Cette pièce représente une image très populaire en Chine du Bodhisattva Avalokiteshvara sous sa forme féminisée Guanyin. Le Bodhisattva se tient debout. Son torse large masculin, sa grâce féminine, son léger déhanchement, son doux visage, sa sensualité, relèvent du jeu entre le masculin et le féminin de cette divinité. Cette pièce est très harmonieuse. La beauté est idéalisée et en même temps réaliste. Le visage est sculpté avec beaucoup de finesse. Il dégage une impression de bienveillance. Il est ovale, les yeux sont mi-clos, le nez est aquilin et la bouche est légèrement ourlée, très délicate. Une légère tension intérieure en même temps qu'une plénitude se dégagent des traits. Une Ûrnâ orne son front. Les lobes des oreilles sont allongés signes de sagesse. Sa chevelure est coiffée en un très haut chignon. Il se tient debout sur une fleur de lotus. Il est paré comme un prince, un large collier de perles et de boucles pend sur son torse. Il porte des bracelets aux poignets. De la main gauche, il exécute le geste de l'argumentation. Sa main droite repose le long du corps en tenant un pan de son vêtement. Ce geste est déjà présent dès l'art du Gandhara. Son dhotî aux plis très réalistes épouse ses hanches et ses cuisses. Il est noué sur sous son ventre au dessous du nombril. Dynastie Ming. XVIème. Cette pièce présente des restes importants de polychromie. H 157cm.
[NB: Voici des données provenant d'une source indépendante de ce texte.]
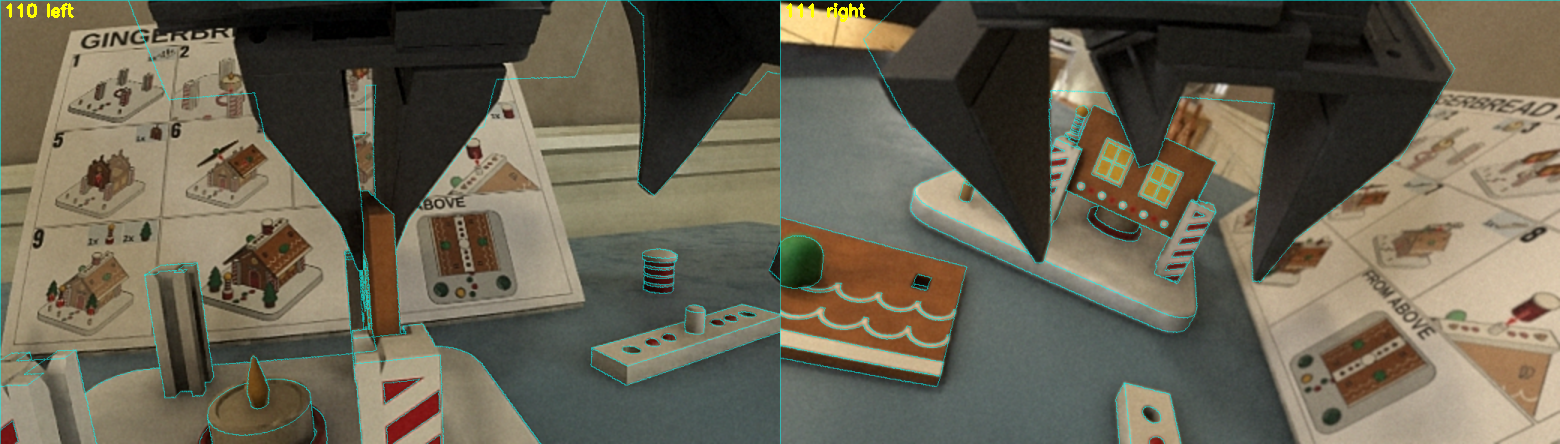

Guanyin Ming en pierre au doux visage. Au milieu de la coiffe compliquée, on retrouve une représentation du Bouddha Amitabha. Elle est assise en tailleur sur une fleur de lotus (restes de dorures). Elle fait le geste de l'enseignement.

Guanyin (déesse salvatrice de la Miséricordieuse considérée comme une incarnation du Yin) en bois agenouillée Yuan, début des Ming. Haut chignon, bijoux, Ûrnâ sur le front. Bracelets. H 90cm.

Le Boddhisattva Kwan yin assis à l'européenne coiffé d'un diadème. Un enfant dans les bras et deux autres cachés dans les plis de son vêtement. Son visage est très serein et rieur à la fois. Dans la mythologie, elle aidait les femmes à avoir des enfants. Les enfants sont aussi les symboles de sa compassion. Pierre à traces de polychromie. Dynastie Ming. 1368 à 1644. 103cm.

Le Boddhisattva Kwan Yin sançaï assis à l'européenne sa jambe gauche en délassement, vêtu de la robe monastique et coiffé du haut chignon couvert d'un voile, tenant dans ses bras un enfant. Grès émaillé trois couleurs aubergine, turquoise et ocre jaune. Ming.      

Deux Boddhisattva Guanyin en position de délassement royal, Dynastie Qing. Restes de polychromie.